パキスタンで議会解散、暫定内閣が発足

(パキスタン)

カラチ発

2023年08月30日

パキスタンのシャバス・シャリフ首相(当時)による連邦下院解散(8月9日)にともない、暫定首相候補に、バロチスタン州を基盤とし前内閣と連立を組むバロチスタン民衆党(BAP)所属で上院議員のアンワールル・ハック・カーカル氏が、シャリフ前首相と野党党首の助言によりアリフ・アルビ大統領により任命され、8月14日に暫定首相に就任した。カーカル暫定首相は8月17日、暫定内閣を組閣した(添付資料表参照)。同内閣は、前政権の政策との一貫性継続を重視して、党派に左右されにくい実務家内閣となった。

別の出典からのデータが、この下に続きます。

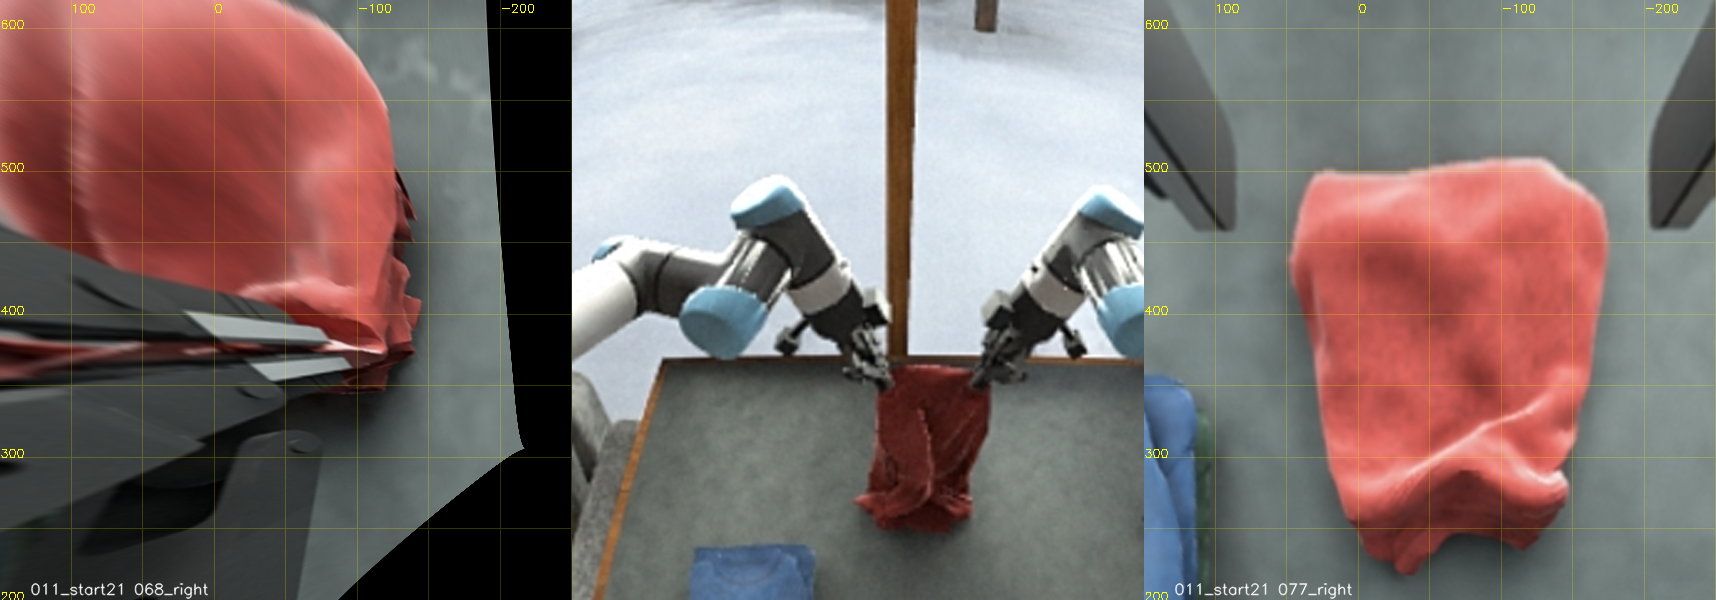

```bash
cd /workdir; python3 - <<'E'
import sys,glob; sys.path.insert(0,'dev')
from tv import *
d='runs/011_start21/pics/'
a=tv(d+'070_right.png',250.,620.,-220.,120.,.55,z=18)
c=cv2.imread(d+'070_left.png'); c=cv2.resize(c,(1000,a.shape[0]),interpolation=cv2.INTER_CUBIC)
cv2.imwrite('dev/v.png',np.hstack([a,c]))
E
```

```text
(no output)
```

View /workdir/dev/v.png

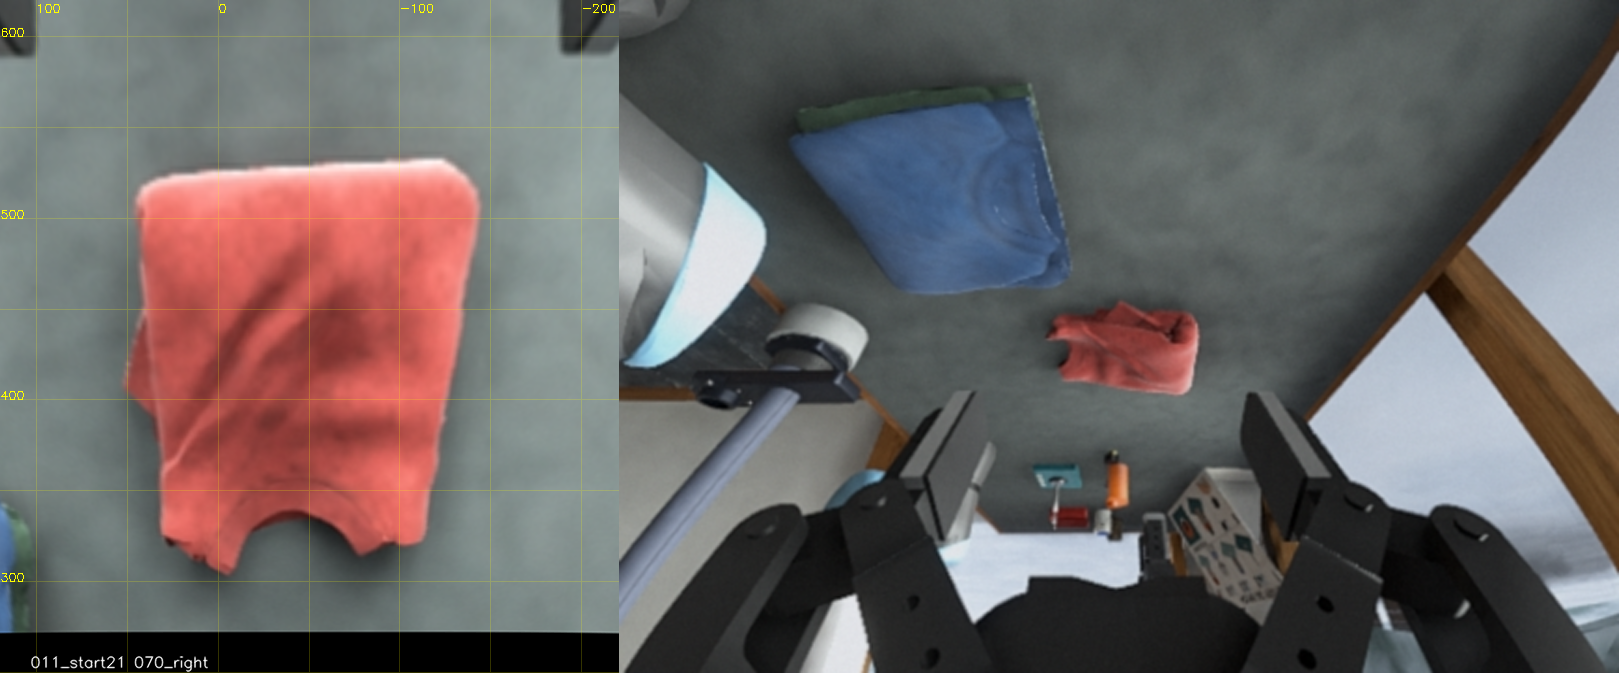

シャリフ前首相が下院任期満了日である8月12日の前に下院を解散したことから、憲法の規定により、解散から90日以内に総選挙が実施される(任期満了の場合は、解散後60日以内)。ただし、選挙管理委員会(ECP)は、2023年5月に完了した国勢調査の結果を受けた選挙区の区割り見直しに時間がかかるため、2023年内の総選挙実施は困難と示唆している(8月18日「ビジネスレコーダー」紙ほか)。また、シャリフ前首相率いるパキスタン・ムスリム連盟ナワズ派(PML-N)では、パナマ文書に端を発した汚職事件で有罪判決を受け、健康上の理由で2018年からロンドンに滞在している、過去3度首相を務めたナワズ・シャリフ氏を次期首相にするために帰国させようとの動きも表面化しており(8月17日「ドーン」紙)、総選挙が規定期間内には実施されない公算が高まっている。

6月末に当時のパキスタン政府と9カ月間で最大30億ドルのつなぎ融資合意(SBA)をしたIMF(2023年7月6日記事参照)は、暫定政権とはSBA後の新融資プログラムの交渉はしないと明言しており、総選挙が遅れた場合はIMFとの交渉再開が遅れ、再び外貨不足に陥る可能性がある。次の政権へのつなぎとして発足した暫定内閣はその性格上、独自政策の実施や国際機関などとの新たな交渉はしにくいため、総選挙の遅れは経済の停滞を長引かせる恐れがある。